Which means for our asset as example:
  • Looking at the maximum reduction from previous high of -39.5 days in the last 5 years of Automatic Data Processing, we see it is relatively smaller, thus worse in comparison to the benchmark SPY (-33.7 days)
  • Compared with SPY (-33.7 days) in the period of the last 3 years, the maximum reduction from previous high of -39.5 days is lower, thus worse.

MaxDuration:

'The Maximum Drawdown Duration is an extension of the Maximum Drawdown. However, this metric does not explain the drawdown in dollars or percentages, rather in days, weeks, or months. It is the length of time the account was in the Max Drawdown. A Max Drawdown measures a retrenchment from when an equity curve reaches a new high. It’s the maximum an account lost during that retrenchment. This method is applied because a valley can’t be measured until a new high occurs. Once the new high is reached, the percentage change from the old high to the bottom of the largest trough is recorded.'

Using this definition on our asset we see for example:
  • Compared with the benchmark SPY (189 days) in the period of the last 5 years, the maximum time in days below previous high water mark of 212 days of Automatic Data Processing is larger, thus worse.
  • Looking at maximum days below previous high in of 212 days in the period of the last 3 years, we see it is relatively greater, thus worse in comparison to SPY (189 days).

AveDuration:

'The Drawdown Duration is the length of any peak to peak period, or the time between new equity highs.

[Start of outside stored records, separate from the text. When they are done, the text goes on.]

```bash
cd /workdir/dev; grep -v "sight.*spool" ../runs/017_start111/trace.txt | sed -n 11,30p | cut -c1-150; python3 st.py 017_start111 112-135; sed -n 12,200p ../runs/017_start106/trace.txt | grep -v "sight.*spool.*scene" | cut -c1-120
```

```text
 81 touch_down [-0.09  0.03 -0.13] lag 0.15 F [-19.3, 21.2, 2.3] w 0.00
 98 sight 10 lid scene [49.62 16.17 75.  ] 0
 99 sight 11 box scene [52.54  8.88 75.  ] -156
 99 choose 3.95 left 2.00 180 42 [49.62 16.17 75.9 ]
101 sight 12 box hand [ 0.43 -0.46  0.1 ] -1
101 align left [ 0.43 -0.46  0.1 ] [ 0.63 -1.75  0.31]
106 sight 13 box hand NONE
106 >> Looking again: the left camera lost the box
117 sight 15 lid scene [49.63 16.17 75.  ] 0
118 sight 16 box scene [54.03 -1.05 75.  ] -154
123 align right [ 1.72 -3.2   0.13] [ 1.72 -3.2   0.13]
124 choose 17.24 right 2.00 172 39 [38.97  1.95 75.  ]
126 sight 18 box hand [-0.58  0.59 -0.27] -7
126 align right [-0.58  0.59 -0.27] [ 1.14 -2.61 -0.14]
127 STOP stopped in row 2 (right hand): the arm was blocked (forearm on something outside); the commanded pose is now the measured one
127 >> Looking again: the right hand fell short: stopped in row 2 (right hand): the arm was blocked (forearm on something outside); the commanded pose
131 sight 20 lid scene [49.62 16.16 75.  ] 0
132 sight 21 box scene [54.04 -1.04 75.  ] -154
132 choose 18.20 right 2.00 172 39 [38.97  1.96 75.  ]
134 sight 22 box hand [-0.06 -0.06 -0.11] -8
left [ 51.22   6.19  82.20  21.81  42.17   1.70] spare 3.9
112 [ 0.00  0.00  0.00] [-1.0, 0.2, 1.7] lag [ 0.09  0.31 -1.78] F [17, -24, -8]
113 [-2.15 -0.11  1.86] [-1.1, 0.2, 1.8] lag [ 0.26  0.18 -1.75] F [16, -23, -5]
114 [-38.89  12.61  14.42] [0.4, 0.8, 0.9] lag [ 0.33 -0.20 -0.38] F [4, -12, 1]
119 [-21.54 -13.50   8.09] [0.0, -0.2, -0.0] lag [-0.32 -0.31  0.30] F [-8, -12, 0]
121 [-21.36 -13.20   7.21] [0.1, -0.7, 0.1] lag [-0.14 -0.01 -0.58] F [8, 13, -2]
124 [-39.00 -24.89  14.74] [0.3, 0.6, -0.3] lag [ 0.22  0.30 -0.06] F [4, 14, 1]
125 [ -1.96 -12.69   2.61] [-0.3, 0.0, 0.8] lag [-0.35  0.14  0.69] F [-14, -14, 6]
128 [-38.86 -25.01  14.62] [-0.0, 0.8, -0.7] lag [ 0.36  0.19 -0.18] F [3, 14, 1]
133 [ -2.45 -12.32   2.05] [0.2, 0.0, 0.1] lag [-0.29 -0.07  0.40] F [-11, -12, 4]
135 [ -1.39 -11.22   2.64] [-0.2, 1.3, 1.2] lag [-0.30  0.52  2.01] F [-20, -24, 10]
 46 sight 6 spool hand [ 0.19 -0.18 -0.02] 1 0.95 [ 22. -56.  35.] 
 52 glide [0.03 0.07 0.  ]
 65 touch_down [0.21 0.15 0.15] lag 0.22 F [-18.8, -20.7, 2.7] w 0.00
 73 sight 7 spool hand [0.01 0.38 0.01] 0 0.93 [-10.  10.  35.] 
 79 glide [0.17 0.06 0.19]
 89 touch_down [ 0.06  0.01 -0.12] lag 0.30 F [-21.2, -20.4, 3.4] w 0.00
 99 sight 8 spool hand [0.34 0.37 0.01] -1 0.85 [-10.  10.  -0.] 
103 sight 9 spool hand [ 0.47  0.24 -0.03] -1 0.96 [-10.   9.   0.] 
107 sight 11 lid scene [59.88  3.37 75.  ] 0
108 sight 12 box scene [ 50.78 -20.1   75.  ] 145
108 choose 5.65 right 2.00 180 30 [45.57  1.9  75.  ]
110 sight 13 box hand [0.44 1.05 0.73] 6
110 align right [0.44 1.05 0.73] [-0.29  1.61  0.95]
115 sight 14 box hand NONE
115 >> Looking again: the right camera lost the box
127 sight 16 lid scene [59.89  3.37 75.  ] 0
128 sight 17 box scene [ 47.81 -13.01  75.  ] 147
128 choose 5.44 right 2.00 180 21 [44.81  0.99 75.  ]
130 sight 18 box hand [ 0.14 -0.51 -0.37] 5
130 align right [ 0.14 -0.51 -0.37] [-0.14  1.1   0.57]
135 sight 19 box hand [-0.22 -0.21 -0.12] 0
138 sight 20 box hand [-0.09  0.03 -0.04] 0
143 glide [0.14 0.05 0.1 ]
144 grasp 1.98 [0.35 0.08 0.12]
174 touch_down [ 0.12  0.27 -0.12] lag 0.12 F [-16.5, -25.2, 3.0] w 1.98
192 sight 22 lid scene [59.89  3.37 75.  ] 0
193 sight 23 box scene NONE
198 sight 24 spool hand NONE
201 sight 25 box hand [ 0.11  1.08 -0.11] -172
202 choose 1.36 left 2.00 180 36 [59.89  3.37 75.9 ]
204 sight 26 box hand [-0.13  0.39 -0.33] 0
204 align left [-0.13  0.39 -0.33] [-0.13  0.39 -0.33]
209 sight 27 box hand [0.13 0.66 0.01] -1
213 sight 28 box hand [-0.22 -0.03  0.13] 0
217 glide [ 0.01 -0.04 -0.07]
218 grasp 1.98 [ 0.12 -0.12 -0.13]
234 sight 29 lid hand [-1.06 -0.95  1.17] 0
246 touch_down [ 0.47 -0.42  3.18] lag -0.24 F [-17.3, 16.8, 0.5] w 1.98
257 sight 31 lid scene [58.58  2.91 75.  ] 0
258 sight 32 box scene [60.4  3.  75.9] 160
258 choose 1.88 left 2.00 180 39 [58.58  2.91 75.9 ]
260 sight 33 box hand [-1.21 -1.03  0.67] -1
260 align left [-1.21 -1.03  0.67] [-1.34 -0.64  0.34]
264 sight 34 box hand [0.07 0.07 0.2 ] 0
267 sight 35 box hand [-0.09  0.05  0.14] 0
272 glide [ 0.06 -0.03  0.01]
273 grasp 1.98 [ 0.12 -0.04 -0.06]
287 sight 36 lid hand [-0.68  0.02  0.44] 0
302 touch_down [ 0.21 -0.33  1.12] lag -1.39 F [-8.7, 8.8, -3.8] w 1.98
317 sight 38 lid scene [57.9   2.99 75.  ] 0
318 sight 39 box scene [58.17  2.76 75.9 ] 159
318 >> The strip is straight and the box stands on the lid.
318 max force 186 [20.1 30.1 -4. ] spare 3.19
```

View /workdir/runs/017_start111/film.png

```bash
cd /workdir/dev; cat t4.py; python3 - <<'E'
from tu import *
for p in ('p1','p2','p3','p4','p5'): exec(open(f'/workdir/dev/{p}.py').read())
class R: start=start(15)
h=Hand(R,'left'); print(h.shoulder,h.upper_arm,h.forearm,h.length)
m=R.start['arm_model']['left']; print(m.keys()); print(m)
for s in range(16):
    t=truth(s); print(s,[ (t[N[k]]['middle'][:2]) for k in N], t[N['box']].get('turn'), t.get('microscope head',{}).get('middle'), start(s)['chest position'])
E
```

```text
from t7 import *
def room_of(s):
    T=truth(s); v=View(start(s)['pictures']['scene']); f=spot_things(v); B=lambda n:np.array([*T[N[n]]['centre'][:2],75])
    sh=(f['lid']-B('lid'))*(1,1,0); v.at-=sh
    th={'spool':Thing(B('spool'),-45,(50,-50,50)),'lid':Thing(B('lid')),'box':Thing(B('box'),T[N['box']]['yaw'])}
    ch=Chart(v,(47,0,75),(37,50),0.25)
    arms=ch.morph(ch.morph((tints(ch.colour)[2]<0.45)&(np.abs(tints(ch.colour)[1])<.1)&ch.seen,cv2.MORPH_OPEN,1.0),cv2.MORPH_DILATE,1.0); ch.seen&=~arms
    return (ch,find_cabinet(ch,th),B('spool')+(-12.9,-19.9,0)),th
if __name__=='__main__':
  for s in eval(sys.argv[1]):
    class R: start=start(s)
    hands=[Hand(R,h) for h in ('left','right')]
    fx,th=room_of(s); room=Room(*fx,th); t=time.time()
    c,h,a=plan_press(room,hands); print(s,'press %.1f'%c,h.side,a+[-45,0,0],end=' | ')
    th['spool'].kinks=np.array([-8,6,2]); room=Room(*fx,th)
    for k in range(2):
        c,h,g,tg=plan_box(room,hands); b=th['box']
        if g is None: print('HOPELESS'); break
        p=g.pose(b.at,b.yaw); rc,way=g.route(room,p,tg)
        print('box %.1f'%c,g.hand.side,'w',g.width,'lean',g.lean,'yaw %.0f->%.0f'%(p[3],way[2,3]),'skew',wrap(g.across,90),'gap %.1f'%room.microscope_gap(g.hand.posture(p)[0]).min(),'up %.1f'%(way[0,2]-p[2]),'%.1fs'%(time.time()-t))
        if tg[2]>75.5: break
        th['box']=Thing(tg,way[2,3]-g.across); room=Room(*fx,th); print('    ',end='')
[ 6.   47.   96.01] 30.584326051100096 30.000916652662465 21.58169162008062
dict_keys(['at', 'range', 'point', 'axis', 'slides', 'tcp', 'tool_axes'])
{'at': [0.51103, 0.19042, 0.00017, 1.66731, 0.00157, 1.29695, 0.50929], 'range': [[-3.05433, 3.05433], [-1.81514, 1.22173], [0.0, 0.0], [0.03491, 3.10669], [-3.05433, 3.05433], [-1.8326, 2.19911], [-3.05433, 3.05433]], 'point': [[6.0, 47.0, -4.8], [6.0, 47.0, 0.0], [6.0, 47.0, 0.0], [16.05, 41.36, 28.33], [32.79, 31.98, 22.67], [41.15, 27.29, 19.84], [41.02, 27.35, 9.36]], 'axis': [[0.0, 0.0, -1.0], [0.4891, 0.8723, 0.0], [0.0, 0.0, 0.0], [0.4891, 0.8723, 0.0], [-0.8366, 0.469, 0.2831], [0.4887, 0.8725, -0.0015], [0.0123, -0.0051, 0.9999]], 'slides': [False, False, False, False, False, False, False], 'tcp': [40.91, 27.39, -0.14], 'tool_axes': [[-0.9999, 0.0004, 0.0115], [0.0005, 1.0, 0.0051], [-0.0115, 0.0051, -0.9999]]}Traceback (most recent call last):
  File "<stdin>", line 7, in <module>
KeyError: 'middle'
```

The Avg Drawdown Duration is the average amount of time an investment has seen between peaks (equity highs), or in other terms the average of time under water of all drawdowns. So in contrast to the Maximum duration it does not measure only one drawdown event but calculates the average of all.'

Using this definition on our asset we see for example:
  • Looking at the average days below previous high of 46 days in the last 5 years of Automatic Data Processing, we see it is relatively larger, thus worse in comparison to the benchmark SPY (46 days)
  • Compared with SPY (45 days) in the period of the last 3 years, the average days below previous high of 57 days is larger, thus worse.

Performance (YTD)

Historical returns have been extended using synthetic data.

Allocations ()

Allocations

Returns (%)

  • Note that yearly returns do not equal the sum of monthly returns due to compounding.
  • Performance results of Automatic Data Processing are hypothetical, do not account for slippage, fees or taxes, and are based on backtesting, which has many inherent limitations, some of which are described in our Terms of Use.